Thank you so much everyone for all your sweet, kind words; the outpouring of emotion — and the squealing — has been overwhelming, and I’m really so appreciative. There have been many questions though, so to simplify and clarify things, here is the FAQ I sent out to acquaintances:
Strange how the things that I thought the future would bring – robot maids, jet-packs, my own army of chimpanzees – have not come to pass, while things no one foretold – the Internet, iPods, Ryan Seacrest – have. And now, another unlikely event that no one would have ever predicted: I am engaged. To be married. To a man. A real live, non-incarcerated man. (I’m so sorry, would you like a glass of water? Some smelling salts?)
As many of you know, the man whom I’ll be slowly driving insane for the rest of his natural life is Jeffrey Laite (pronounced ‘late’). Jeff is just about the greatest guy in the whole wide world. He’s loaded with character, busting with brains, and chock full of integrity, sweetness and knowledge. Basically, he’s better than any of you and way, way better than me in every way. If you want more details... Here are the questions I’ve been getting, and their condign answers:
Will you be keeping your last name?
Hells no! I will be Dixie Laite. I am all over that capital L; it just looks cool.
What do you say to all the feminists whom you are betraying?
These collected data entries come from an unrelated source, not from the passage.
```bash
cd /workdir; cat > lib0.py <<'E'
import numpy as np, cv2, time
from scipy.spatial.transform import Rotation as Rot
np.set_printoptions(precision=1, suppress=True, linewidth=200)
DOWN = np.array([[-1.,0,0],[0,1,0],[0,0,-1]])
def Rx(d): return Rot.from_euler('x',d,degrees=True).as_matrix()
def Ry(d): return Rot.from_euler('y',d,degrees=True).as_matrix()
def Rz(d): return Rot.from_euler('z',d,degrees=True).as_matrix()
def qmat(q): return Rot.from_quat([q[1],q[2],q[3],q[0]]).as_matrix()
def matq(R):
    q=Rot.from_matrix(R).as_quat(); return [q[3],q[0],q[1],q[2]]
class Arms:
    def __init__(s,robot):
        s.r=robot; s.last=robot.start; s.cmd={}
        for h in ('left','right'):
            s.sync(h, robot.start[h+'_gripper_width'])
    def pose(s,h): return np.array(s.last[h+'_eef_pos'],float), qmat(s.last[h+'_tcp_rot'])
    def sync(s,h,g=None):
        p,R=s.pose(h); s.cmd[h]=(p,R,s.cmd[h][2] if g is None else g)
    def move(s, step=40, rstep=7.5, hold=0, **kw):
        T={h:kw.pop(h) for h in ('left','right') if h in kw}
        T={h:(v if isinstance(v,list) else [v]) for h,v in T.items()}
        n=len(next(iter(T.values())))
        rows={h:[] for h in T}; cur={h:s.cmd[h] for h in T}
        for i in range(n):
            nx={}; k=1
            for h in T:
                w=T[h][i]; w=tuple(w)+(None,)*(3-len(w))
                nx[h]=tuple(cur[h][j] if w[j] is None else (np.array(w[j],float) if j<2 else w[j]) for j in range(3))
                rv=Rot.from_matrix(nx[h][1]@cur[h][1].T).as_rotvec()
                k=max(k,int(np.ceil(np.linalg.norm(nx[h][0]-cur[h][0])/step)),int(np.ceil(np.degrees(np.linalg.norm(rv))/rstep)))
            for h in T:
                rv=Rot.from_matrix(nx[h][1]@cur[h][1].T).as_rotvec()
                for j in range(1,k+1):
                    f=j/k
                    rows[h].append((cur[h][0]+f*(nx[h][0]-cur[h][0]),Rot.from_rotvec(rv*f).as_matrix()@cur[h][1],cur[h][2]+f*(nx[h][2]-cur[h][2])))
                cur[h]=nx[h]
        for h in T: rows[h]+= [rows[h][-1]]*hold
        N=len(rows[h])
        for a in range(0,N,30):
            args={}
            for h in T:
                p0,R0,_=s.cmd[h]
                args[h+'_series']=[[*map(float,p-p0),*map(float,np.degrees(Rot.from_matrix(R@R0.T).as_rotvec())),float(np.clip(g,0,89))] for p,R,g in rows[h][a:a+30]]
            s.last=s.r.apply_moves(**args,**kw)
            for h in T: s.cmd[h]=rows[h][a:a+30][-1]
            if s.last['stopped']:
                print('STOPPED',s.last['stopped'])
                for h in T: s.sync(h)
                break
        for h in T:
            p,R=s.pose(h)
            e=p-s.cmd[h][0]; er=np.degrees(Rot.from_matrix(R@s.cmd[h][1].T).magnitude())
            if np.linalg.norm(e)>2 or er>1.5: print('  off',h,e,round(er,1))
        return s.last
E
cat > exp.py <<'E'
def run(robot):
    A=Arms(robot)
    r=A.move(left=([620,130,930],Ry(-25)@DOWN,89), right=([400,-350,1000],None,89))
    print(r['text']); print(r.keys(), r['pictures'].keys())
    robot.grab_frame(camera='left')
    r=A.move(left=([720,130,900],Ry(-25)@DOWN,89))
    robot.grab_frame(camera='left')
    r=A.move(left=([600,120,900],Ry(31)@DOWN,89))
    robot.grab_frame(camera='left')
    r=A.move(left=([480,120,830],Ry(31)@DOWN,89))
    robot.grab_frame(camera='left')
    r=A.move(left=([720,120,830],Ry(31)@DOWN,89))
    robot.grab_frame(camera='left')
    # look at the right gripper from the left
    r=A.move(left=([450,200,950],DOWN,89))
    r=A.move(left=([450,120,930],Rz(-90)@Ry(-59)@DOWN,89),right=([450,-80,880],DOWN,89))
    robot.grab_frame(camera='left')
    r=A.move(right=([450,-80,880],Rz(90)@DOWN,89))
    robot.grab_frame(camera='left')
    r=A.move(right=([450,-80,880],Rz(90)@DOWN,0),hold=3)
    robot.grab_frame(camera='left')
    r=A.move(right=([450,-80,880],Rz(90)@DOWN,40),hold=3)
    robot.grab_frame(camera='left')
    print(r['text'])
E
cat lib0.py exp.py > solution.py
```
Um...kiss my big, fat, affianced ass?
Is this your first marriage? Is it his?
Yep. We are both over our 45 and this is our first marriage ever. If memory serves, odds were better that I’d be killed by a terrorist. (Somewhere a terrorist is shaking his little terrorist fist in frustration.)
How did you meet?
You mean, “The Cutest Story Ever Told”™ ? It involves Marcus Aurelius, the New York Transit Authority, and ridiculously expensive panties. Really.
Is he Jewish?
Uh, his name is Jeffrey Harrison Laite. You do the math.
What’s he like?
Completely wonderful. My pet name for him is “tangible evidence of God.” He’s going to be a great husband. (You can see his picture on my Facebook and MySpace pages.)
When is the wedding?
Not sure. Probably next March. Depending on how hard it is to get elephants and white tigers this Fall.
Will you be wearing a wedding dress?
People, I’m 46. It would certainly be too Diane Arbus-y. And the whole wearing white thing? I think that ship has sailed. The jig is, as they say, UP.
Will it be a religious ceremony?
I’m the only “religious” one in both families, so I’d say no. But, I am hoping for lots of dry ice, and maybe a catapult or spears or something.
What about all your pets, your dogs and birds?
Well, we’ll let them decide what religion they want for themselves when they grow up.
Thanks again for all the well wishes, and much love for, and to, you all.